Federico miró un instante hacia las sombras; adivinaba la silueta de un hombre, pero no llegaba a ver su rostro. ¿Sería uno de ellos, uno de los agentes del Consejo? O bien…
—Soy yo —dijo una voz lúgubre.
Federico no pudo contener un grito de estupor, pero se rehizo enseguida.
Ya había pensado en aquella eventualidad.
Y se había prometido que no temblaría.
—¿Quién es yo? —preguntó con voz firme.
Durante unos segundos solo oyó una respiración regular, y luego la voz respondió:
—Minos.
Spadetti no perdió la calma. Sus ojos se movieron furtivamente en dirección al banco que se encontraba a unos pasos de él, pero el resto de su cuerpo permaneció inmóvil. Allí, apoyado contra el banco, había un atizador que todavía debía de estar caliente. Vio el horno encendido no muy lejos; las brasas refulgían, rojizas, tras la mirilla enrejada.
—¿Minos, eh…? Ya veo. ¿Qué ha venido a hacer aquí?
El hombre se aclaró la garganta.
—Recientemente ha recibido la visita de representantes de los Diez y de la Quarantia Criminale, ¿no es cierto, Federico? Dígame si me equivoco.
—No —dijo Federico—. Así es.
—¿Sabe que el hombre que vino a husmear en sus registros es la Orquídea Negra, uno de los más temibles agentes de la República?
Spadetti entornó los ojos. Aparentemente el hombre estaba solo.
Los dos se hablaban en la inmensidad de las naves desiertas.
—Y los Tenebrosos le convocaron para un interrogatorio, en el propio palacio…
Minos marcó una pausa y luego suspiró. Lentamente, cogió una silla de madera y se sentó cerca de una cuba donde habitualmente se colaban piezas de vidrio ardiente.
—¿Qué les dijo, Federico?
—Nada —respondió este último—. Nada en absoluto.
—Pero descubrieron… lo de mi pequeño pedido, ¿no es verdad?

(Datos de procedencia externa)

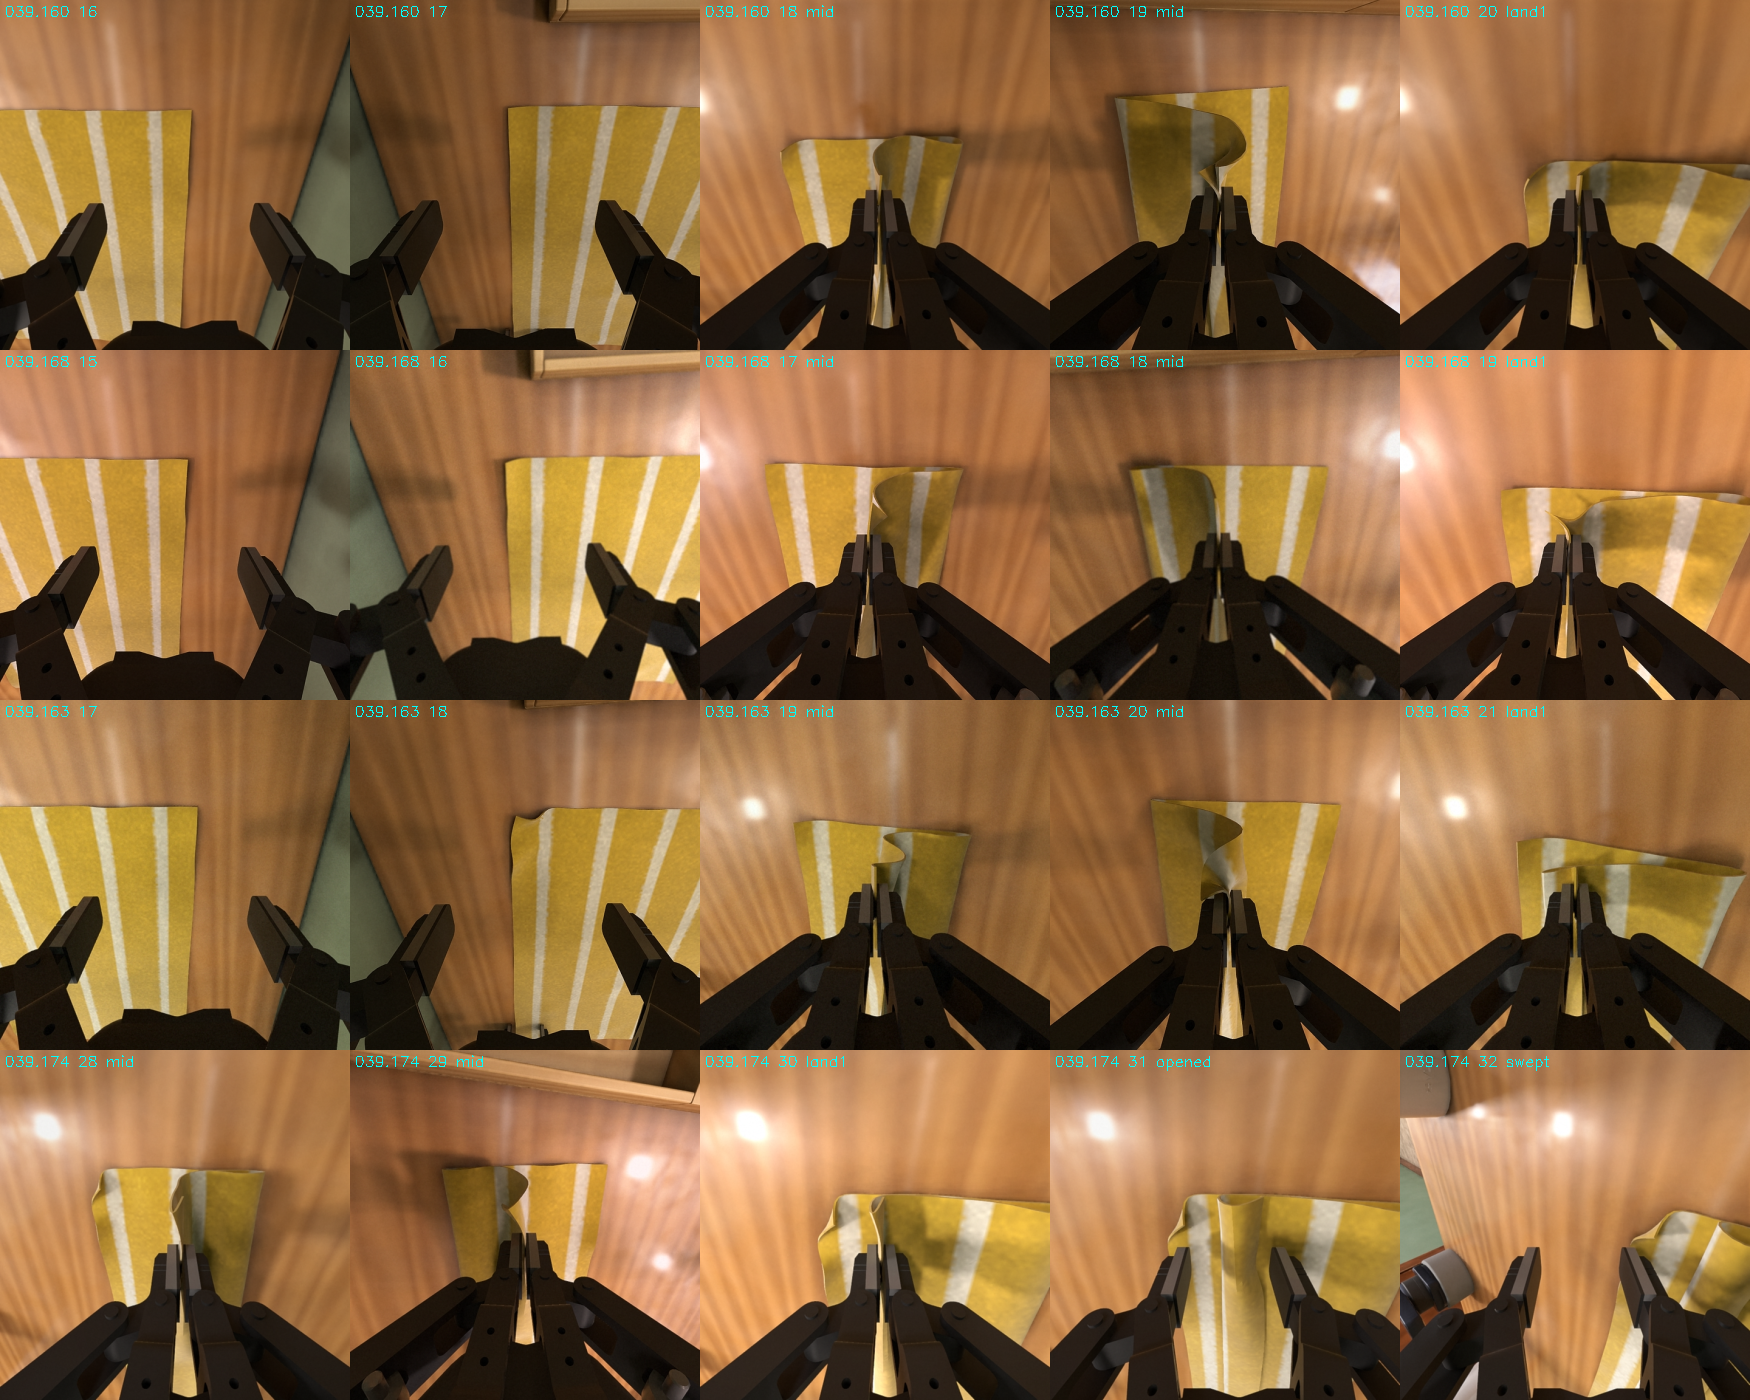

—No me necesitaban para eso. Los Diez hubieran podido descubrirlo antes. Uno de sus hombres tuvo un poco más de juicio que los demás, eso es todo.
—Es todo, claro…
El hombre había cruzado las piernas. Federico calló unos segundos, antes de continuar:
—Esas lentes… Esos miles de lentes de vidrio… Ellos saben tan poco como yo sobre esto, maese. ¿Qué ha hecho con ellas?
—Me temo, Federico, que ese asunto no le concierne. Le había dicho bien claro que hiciera desaparecer todo rastro de este pedido.
—Se disponían a interrogar a mis aprendices, que conocen cada una de las piezas en que han trabajado. Si hubieran llegado a hacerlo, me habría encontrado en una posición muy incómoda. No puedo hacer desaparecer milagrosamente las anotaciones contables, maese. Mis balances están sometidos a control, como todos los de la guilda. No hace falta que le recuerde los términos de nuestro contrato; yo no he faltado a él. Simplemente me las he arreglado para que no pudieran llegar hasta usted, tal como estaba convenido. Y no pueden hacerlo… por el momento.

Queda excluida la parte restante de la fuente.